Patients with multisystem inflammatory syndrome in adults (MIS-A) after severe acute respiratory syndrome coronavirus 2 (SARS-CoV-2) infection have a heterogeneous clinical presentation, according to a research letter published online May 19 in JAMA Network Open.
Giovanni E. Davogustto, M.D., from Vanderbilt University Medical Center in Nashville, Tennessee, and colleagues conducted a single-center study to describe the spectrum of MIS-A presentation after SARS-CoV-2 infection. Of 839 patients admitted with a positive SARS-CoV-2 test result, 156 were classified as being at risk for MIS-A, and of these patients, 15 met the criteria for MIS-A.

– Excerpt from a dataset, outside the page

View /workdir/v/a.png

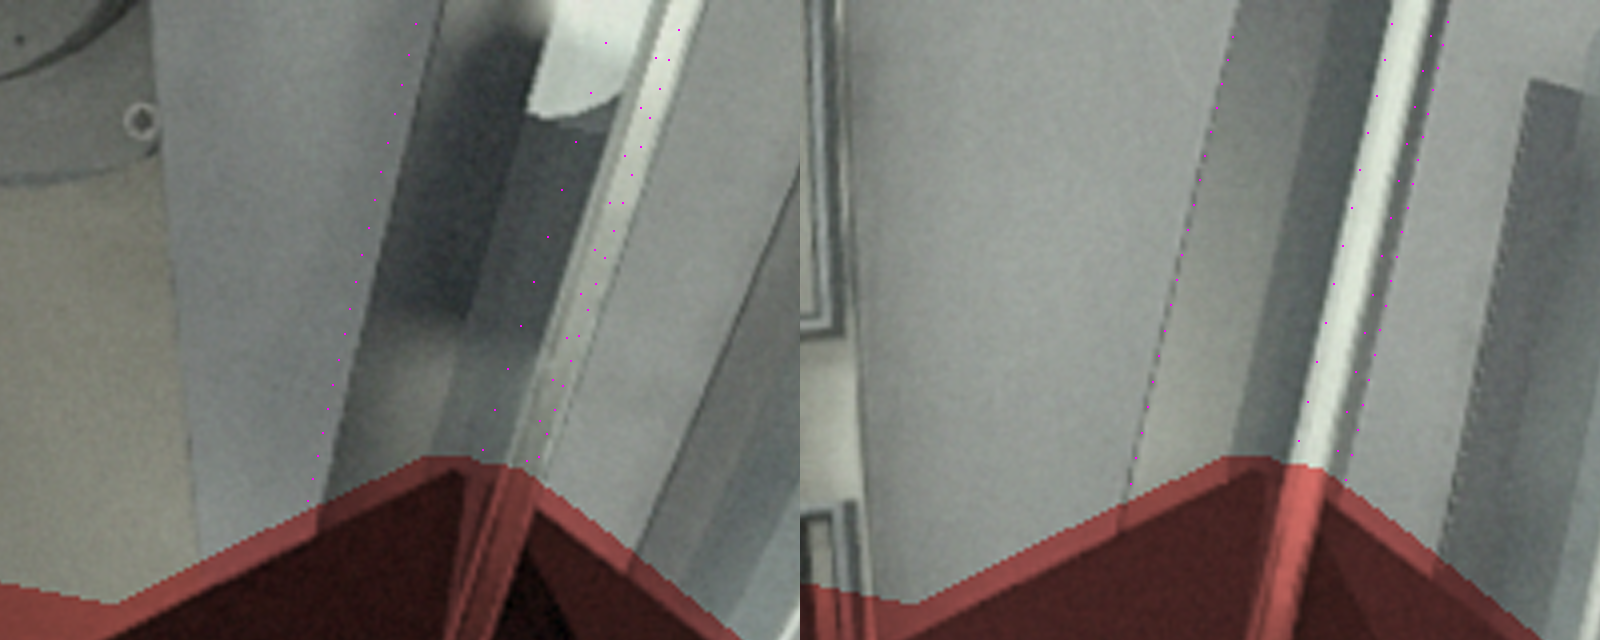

The researchers found that patients with MIS-A were younger than those admitted for acute COVD-19 symptoms (median age, 45.1 versus 56.5 years) and were more likely to have evidence of SARS-CoV-2 infection documented by serological testing (60.0 percent versus no patients). Nine of the 15 patients (60.0 percent) with MIS-A had acute COVID-19 symptoms and 20.0 percent required admission for acute COVID-19 before MIS-A admission. During MIS-A admission, 33.3 percent of patients required intensive care treatment for hemodynamic monitoring, vasopressor support, or noninvasive ventilator support (three, one, and one patients, respectively). Three patients (20.0 percent) had MIS-A as a clinical diagnosis during MIS-A admission; 26.7 and 46.6 percent received immunosuppressive therapy and antibiotic therapy, respectively. There were no deaths. A median of four organ systems were involved, with the most commonly affected being the gastrointestinal, hematologic, and renal systems.
“These data suggest that, although uncommon, MIS-A has a more heterogeneous clinical presentation than previously appreciated and is commonly underdiagnosed,” the authors write.